Comment: This study suggests that when a patient clearly has pneumonia, the 4-hour mandate may not have that much influence on the timeliness of antibiotic administration. It may, however, cause patients with uncertain diagnoses to receive antibiotics in short order, resulting in a considerable increase in unnecessary antibiotic use. This conclusion is intuitively logical, but more data must be assembled to sort out the overall costs and benefits more clearly.

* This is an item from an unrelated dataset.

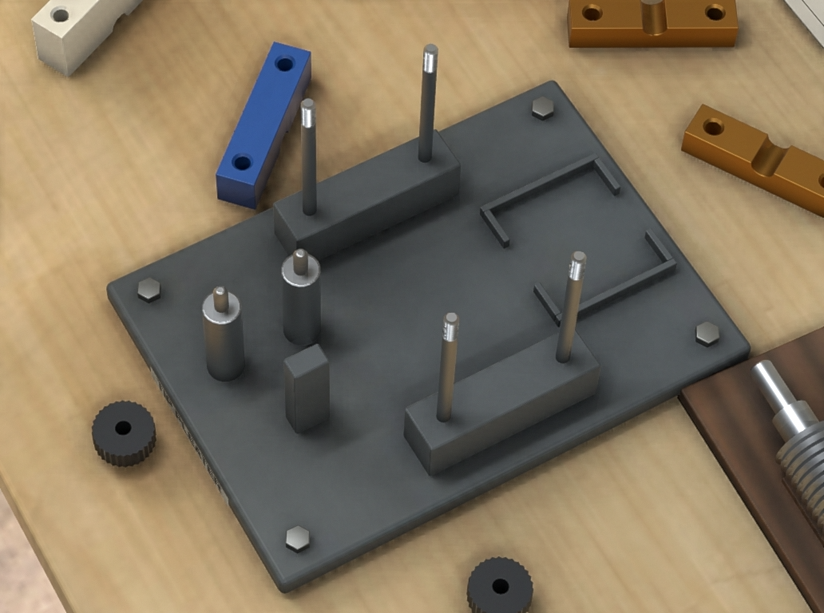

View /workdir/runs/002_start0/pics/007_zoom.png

THE JW EMERGENCY MEDICINE PERSPECTIVE
This studys findings provide a classic demonstration of the "law of unintended consequences." These authors found an astounding increase in misdiagnosis and inappropriate antibiotic use in ED patients without clear radiographic evidence of CAP. When payment and the definition of "quality" are linked to an unproven benchmark, even the most well-intentioned physician will stumble. The real question should be: Does it work? CAP patients 65 and older and those in septic shock seem to benefit from antibiotic administration within 4 hours, but in other patient groups the data are tenuous at best. In April 2007, after revisiting the CAP measures, the National Quality Forum (NQF) extended the time interval for antibiotic administration to 6 hours and clarified that the measures apply to cases of pneumonia that are diagnosed in the ED (see JAMA 2007; 297:1758). Although the NQFs responsive softening of the "rule" is a step in the right direction, our patients, and we, deserve a more deliberate and scientific approach to "quality" definitions. Implementing a standard that actually worsens care is a quality misstep of gargantuan proportion. As you read this, the NQF and the Centers for Medicare and Medicaid Services are rolling out additional, unvalidated "quality" measures for individual emergency physicians, with little regard for the data collection burden and the lack of proven outcome benefit. Is there an end in sight for the "ready-fire-aim" approach to national "quality" standards?
Published in Journal Watch Emergency Medicine July 13, 2007
Citation(s):
Kanwar M et al. Misdiagnosis of community-acquired pneumonia and inappropriate utilization of antibiotics: Side effects of the 4-h antibiotic administration rule. Chest 2007 Jun; 131:1865-9.